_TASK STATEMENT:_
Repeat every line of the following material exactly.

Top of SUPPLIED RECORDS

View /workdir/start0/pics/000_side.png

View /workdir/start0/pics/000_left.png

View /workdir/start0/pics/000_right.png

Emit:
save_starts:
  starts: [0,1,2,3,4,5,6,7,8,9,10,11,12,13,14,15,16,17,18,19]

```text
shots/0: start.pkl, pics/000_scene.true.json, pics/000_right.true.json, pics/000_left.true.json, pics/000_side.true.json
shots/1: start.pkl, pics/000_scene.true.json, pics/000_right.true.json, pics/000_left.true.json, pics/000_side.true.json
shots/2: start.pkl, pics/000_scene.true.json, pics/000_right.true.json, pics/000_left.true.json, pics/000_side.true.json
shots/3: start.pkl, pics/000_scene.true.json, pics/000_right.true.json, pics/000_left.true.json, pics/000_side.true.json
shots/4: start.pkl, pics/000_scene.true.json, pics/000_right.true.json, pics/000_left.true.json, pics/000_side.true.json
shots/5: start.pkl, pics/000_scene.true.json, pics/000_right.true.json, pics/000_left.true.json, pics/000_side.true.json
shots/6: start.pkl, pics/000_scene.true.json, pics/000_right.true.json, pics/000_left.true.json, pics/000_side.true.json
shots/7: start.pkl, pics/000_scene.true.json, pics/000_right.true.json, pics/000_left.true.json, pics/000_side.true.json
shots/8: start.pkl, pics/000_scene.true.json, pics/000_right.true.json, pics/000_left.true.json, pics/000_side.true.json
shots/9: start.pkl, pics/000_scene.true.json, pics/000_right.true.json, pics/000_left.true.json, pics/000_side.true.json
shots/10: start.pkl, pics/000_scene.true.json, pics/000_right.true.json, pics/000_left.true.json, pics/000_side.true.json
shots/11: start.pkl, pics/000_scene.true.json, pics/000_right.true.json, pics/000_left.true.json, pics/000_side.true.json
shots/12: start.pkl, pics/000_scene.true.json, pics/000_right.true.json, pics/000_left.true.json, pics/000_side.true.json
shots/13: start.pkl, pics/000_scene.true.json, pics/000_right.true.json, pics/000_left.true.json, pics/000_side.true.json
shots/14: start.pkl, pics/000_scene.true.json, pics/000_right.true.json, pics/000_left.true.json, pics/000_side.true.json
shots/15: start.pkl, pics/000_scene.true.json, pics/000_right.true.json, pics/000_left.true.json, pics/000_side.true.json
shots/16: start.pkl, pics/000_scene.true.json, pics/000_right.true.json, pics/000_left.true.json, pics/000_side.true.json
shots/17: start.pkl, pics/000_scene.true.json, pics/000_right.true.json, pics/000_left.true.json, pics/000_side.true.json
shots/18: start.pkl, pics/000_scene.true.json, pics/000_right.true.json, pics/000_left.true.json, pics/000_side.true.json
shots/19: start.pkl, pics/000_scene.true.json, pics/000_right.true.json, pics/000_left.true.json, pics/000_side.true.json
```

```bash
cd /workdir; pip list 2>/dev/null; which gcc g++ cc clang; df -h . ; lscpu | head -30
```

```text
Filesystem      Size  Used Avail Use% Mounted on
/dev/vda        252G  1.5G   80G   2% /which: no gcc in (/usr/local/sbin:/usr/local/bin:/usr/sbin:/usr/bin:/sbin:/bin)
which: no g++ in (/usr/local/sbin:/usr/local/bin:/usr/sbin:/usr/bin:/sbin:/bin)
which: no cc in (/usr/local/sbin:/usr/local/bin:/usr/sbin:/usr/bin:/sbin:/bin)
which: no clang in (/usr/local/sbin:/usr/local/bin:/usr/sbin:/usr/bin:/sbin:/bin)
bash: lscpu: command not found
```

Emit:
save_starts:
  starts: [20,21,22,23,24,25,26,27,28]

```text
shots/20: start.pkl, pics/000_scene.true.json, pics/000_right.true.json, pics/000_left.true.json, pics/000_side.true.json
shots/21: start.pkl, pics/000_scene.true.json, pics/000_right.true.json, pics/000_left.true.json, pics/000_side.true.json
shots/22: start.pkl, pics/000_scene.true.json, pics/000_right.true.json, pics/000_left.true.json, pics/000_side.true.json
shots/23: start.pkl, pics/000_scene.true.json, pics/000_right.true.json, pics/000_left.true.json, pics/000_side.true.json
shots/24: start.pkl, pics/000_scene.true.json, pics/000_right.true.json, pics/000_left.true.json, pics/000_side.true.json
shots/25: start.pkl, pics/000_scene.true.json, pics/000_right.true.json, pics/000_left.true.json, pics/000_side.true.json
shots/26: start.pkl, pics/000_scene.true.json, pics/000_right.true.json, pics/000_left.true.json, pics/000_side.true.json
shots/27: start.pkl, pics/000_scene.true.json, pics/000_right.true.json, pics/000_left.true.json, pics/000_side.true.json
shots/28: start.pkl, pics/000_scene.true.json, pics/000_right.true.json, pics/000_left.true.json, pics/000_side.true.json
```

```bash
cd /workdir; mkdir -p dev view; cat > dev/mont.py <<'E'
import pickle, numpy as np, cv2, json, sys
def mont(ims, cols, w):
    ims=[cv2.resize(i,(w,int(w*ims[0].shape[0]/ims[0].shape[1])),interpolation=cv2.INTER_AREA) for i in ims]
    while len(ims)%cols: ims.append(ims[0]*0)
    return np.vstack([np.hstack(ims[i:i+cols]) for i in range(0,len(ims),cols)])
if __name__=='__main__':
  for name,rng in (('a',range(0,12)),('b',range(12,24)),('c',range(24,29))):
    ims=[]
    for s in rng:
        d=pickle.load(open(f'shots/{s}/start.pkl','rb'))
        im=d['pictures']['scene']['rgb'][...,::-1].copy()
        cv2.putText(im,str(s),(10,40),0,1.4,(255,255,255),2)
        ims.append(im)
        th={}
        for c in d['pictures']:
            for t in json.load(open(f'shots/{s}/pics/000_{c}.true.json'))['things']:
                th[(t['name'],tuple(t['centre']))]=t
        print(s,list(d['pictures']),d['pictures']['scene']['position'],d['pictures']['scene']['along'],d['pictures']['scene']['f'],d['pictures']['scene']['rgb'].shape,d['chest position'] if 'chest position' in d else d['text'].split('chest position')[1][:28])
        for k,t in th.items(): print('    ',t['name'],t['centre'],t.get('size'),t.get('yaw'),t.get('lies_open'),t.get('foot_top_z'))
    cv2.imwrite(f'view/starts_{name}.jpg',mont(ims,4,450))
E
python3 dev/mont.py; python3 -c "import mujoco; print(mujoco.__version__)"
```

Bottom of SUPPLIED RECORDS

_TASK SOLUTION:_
View /workdir/start0/pics/000_side.png

View /workdir/start0/pics/000_left.png

View /workdir/start0/pics/000_right.png

Emit:
save_starts:
  starts: [0,1,2,3,4,5,6,7,8,9,10,11,12,13,14,15,16,17,18,19]

```text
shots/0: start.pkl, pics/000_scene.true.json, pics/000_right.true.json, pics/000_left.true.json, pics/000_side.true.json
shots/1: start.pkl, pics/000_scene.true.json, pics/000_right.true.json, pics/000_left.true.json, pics/000_side.true.json
shots/2: start.pkl, pics/000_scene.true.json, pics/000_right.true.json, pics/000_left.true.json, pics/000_side.true.json
shots/3: start.pkl, pics/000_scene.true.json, pics/000_right.true.json, pics/000_left.true.json, pics/000_side.true.json
shots/4: start.pkl, pics/000_scene.true.json, pics/000_right.true.json, pics/000_left.true.json, pics/000_side.true.json
shots/5: start.pkl, pics/000_scene.true.json, pics/000_right.true.json, pics/000_left.true.json, pics/000_side.true.json
shots/6: start.pkl, pics/000_scene.true.json, pics/000_right.true.json, pics/000_left.true.json, pics/000_side.true.json
shots/7: start.pkl, pics/000_scene.true.json, pics/000_right.true.json, pics/000_left.true.json, pics/000_side.true.json
shots/8: start.pkl, pics/000_scene.true.json, pics/000_right.true.json, pics/000_left.true.json, pics/000_side.true.json
shots/9: start.pkl, pics/000_scene.true.json, pics/000_right.true.json, pics/000_left.true.json, pics/000_side.true.json
shots/10: start.pkl, pics/000_scene.true.json, pics/000_right.true.json, pics/000_left.true.json, pics/000_side.true.json
shots/11: start.pkl, pics/000_scene.true.json, pics/000_right.true.json, pics/000_left.true.json, pics/000_side.true.json
shots/12: start.pkl, pics/000_scene.true.json, pics/000_right.true.json, pics/000_left.true.json, pics/000_side.true.json
shots/13: start.pkl, pics/000_scene.true.json, pics/000_right.true.json, pics/000_left.true.json, pics/000_side.true.json
shots/14: start.pkl, pics/000_scene.true.json, pics/000_right.true.json, pics/000_left.true.json, pics/000_side.true.json
shots/15: start.pkl, pics/000_scene.true.json, pics/000_right.true.json, pics/000_left.true.json, pics/000_side.true.json
shots/16: start.pkl, pics/000_scene.true.json, pics/000_right.true.json, pics/000_left.true.json, pics/000_side.true.json
shots/17: start.pkl, pics/000_scene.true.json, pics/000_right.true.json, pics/000_left.true.json, pics/000_side.true.json
shots/18: start.pkl, pics/000_scene.true.json, pics/000_right.true.json, pics/000_left.true.json, pics/000_side.true.json
shots/19: start.pkl, pics/000_scene.true.json, pics/000_right.true.json, pics/000_left.true.json, pics/000_side.true.json
```

```bash
cd /workdir; pip list 2>/dev/null; which gcc g++ cc clang; df -h . ; lscpu | head -30
```

```text
Filesystem      Size  Used Avail Use% Mounted on
/dev/vda        252G  1.5G   80G   2% /which: no gcc in (/usr/local/sbin:/usr/local/bin:/usr/sbin:/usr/bin:/sbin:/bin)
which: no g++ in (/usr/local/sbin:/usr/local/bin:/usr/sbin:/usr/bin:/sbin:/bin)
which: no cc in (/usr/local/sbin:/usr/local/bin:/usr/sbin:/usr/bin:/sbin:/bin)
which: no clang in (/usr/local/sbin:/usr/local/bin:/usr/sbin:/usr/bin:/sbin:/bin)
bash: lscpu: command not found
```

Emit:
save_starts:
  starts: [20,21,22,23,24,25,26,27,28]

```text
shots/20: start.pkl, pics/000_scene.true.json, pics/000_right.true.json, pics/000_left.true.json, pics/000_side.true.json
shots/21: start.pkl, pics/000_scene.true.json, pics/000_right.true.json, pics/000_left.true.json, pics/000_side.true.json
shots/22: start.pkl, pics/000_scene.true.json, pics/000_right.true.json, pics/000_left.true.json, pics/000_side.true.json
shots/23: start.pkl, pics/000_scene.true.json, pics/000_right.true.json, pics/000_left.true.json, pics/000_side.true.json
shots/24: start.pkl, pics/000_scene.true.json, pics/000_right.true.json, pics/000_left.true.json, pics/000_side.true.json
shots/25: start.pkl, pics/000_scene.true.json, pics/000_right.true.json, pics/000_left.true.json, pics/000_side.true.json
shots/26: start.pkl, pics/000_scene.true.json, pics/000_right.true.json, pics/000_left.true.json, pics/000_side.true.json
shots/27: start.pkl, pics/000_scene.true.json, pics/000_right.true.json, pics/000_left.true.json, pics/000_side.true.json
shots/28: start.pkl, pics/000_scene.true.json, pics/000_right.true.json, pics/000_left.true.json, pics/000_side.true.json
```

```bash
cd /workdir; mkdir -p dev view; cat > dev/mont.py <<'E'
import pickle, numpy as np, cv2, json, sys
def mont(ims, cols, w):
    ims=[cv2.resize(i,(w,int(w*ims[0].shape[0]/ims[0].shape[1])),interpolation=cv2.INTER_AREA) for i in ims]
    while len(ims)%cols: ims.append(ims[0]*0)
    return np.vstack([np.hstack(ims[i:i+cols]) for i in range(0,len(ims),cols)])
if __name__=='__main__':
  for name,rng in (('a',range(0,12)),('b',range(12,24)),('c',range(24,29))):
    ims=[]
    for s in rng:
        d=pickle.load(open(f'shots/{s}/start.pkl','rb'))
        im=d['pictures']['scene']['rgb'][...,::-1].copy()
        cv2.putText(im,str(s),(10,40),0,1.4,(255,255,255),2)
        ims.append(im)
        th={}
        for c in d['pictures']:
            for t in json.load(open(f'shots/{s}/pics/000_{c}.true.json'))['things']:
                th[(t['name'],tuple(t['centre']))]=t
        print(s,list(d['pictures']),d['pictures']['scene']['position'],d['pictures']['scene']['along'],d['pictures']['scene']['f'],d['pictures']['scene']['rgb'].shape,d['chest position'] if 'chest position' in d else d['text'].split('chest position')[1][:28])
        for k,t in th.items(): print('    ',t['name'],t['centre'],t.get('size'),t.get('yaw'),t.get('lies_open'),t.get('foot_top_z'))
    cv2.imwrite(f'view/starts_{name}.jpg',mont(ims,4,450))
E
python3 dev/mont.py; python3 -c "import mujoco; print(mujoco.__version__)"
```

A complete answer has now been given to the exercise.